The Christian then, besides having the spiritual conviction that euthanasia is opposed to the will of God, must also be armed with rational arguments to persuade those to whom spiritual convictions are odious. In Australia, for example, euthanasia is often put forward as the most compassionate way of dealing with terminal or chronic illness. Many people with painful memories of loved ones suffering are among the strongest advocates of legalising euthanasia. But we should be careful about allowing public policy to be directed by emotive and personal experiences. Rather we should be seeking more creative responses to illness, suffering and dying through access to palliative care which can relieve the pain and distress of terminal illness.

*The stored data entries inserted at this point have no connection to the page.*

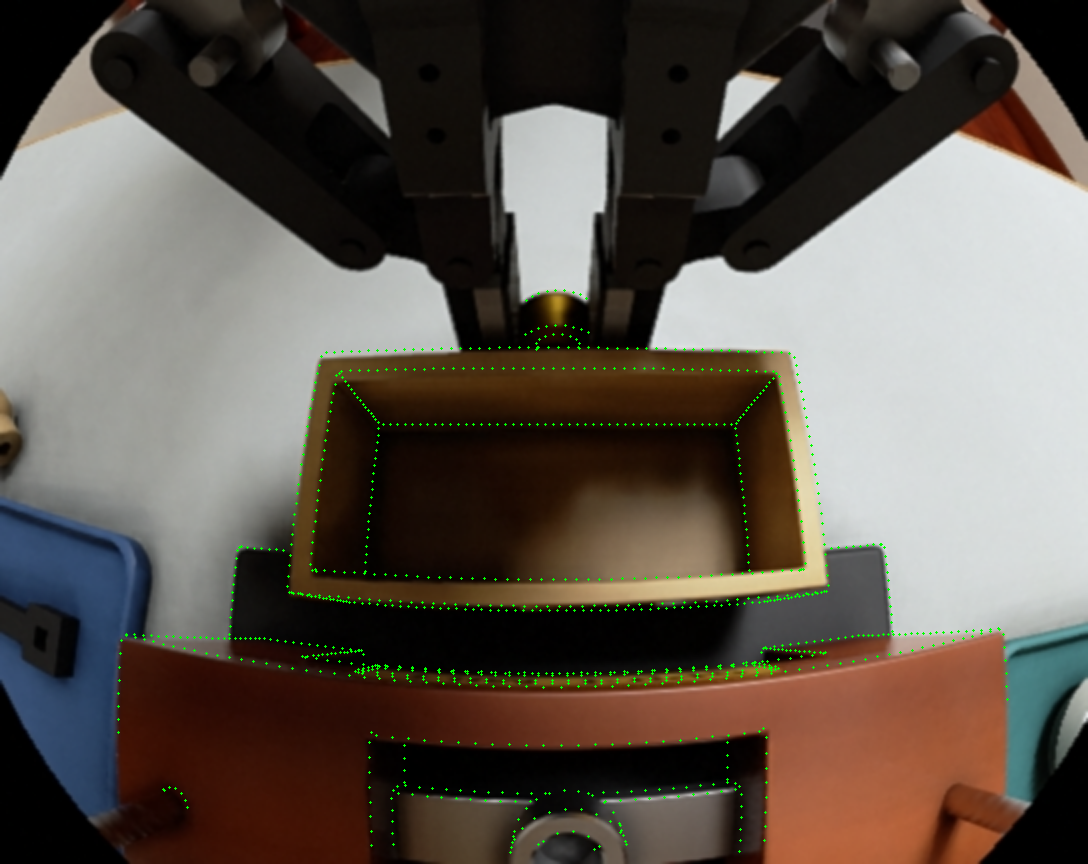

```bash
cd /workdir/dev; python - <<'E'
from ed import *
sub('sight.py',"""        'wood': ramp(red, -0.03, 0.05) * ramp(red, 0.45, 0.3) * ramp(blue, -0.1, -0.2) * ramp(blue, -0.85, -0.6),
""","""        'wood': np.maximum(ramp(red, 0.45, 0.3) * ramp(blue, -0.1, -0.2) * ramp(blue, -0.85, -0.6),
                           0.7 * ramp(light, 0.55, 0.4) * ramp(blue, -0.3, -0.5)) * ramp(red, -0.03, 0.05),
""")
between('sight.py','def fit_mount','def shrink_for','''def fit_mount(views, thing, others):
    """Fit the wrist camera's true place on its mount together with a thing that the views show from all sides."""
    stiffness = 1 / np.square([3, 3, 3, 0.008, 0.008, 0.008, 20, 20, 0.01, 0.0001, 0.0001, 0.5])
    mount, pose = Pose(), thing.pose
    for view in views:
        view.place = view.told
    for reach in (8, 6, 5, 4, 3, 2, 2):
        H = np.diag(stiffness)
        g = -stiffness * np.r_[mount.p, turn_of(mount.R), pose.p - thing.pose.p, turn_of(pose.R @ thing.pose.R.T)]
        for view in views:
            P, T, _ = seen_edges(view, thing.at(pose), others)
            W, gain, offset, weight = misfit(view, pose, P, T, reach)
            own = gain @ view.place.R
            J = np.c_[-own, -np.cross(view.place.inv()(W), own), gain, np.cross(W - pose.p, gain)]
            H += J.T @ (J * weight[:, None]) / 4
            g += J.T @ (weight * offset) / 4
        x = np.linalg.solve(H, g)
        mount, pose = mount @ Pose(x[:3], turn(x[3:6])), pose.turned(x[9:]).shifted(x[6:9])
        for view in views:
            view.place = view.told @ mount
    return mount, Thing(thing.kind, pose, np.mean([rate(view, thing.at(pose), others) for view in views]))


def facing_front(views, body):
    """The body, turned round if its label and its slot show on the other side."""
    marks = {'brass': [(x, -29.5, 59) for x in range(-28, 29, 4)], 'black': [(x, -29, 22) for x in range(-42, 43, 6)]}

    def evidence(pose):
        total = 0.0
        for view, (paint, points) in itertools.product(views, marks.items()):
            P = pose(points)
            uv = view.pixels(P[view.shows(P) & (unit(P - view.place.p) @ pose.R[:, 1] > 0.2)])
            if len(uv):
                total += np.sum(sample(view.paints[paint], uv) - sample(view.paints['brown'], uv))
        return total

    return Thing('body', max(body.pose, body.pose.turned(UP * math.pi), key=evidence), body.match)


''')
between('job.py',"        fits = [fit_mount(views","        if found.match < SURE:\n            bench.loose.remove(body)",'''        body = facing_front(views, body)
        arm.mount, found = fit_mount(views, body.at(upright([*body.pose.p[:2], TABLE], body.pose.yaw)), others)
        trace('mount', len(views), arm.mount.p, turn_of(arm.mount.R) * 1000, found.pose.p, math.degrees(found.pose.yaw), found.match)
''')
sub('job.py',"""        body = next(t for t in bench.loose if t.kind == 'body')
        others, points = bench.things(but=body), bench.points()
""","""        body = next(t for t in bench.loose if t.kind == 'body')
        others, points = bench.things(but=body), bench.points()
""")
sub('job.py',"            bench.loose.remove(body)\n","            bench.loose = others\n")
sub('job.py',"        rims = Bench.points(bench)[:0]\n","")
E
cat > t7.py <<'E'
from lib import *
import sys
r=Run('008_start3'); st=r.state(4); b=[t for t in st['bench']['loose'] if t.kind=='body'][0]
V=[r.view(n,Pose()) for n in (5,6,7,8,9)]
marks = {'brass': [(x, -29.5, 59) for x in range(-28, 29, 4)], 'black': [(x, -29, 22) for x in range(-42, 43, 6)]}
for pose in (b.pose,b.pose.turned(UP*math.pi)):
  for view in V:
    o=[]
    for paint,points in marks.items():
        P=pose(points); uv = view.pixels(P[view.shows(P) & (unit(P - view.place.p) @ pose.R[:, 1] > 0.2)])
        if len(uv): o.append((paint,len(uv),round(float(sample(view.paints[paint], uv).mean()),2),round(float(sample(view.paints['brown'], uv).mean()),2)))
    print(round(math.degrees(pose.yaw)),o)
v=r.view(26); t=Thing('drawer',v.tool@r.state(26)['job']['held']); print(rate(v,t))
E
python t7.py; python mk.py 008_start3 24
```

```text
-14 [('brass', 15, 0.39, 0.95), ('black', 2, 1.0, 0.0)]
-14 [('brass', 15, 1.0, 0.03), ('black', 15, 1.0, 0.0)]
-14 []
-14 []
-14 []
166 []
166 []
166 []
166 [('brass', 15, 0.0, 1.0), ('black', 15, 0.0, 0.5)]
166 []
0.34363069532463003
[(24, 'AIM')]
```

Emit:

But, leaving God out of it, there are three reasons why euthanasia is a bad idea. Firstly, the experience of legalised euthanasia in Holland indicates that it is impossible to frame laws governing euthanasia that provide adequate safeguards against their abuse. Secondly, legalising euthanasia will put pressure on vulnerable people – the elderly, lonely, sick or distressed – to seek help to bring about their premature and unnatural death. We believe that the message society should be sending to its vulnerable and disadvantaged should be an assurance of love and support, not an invitation to seek untimely death. Thirdly, what message is the legalisation of euthanasia sending to our young people, at a time when our society is already characterised by a sense of hopelessness and discouragement. While society sheds crocodile tears over youth suicide, isn’t the legalisation of euthanasia really saying that when life gets too much for you, just pull the pin?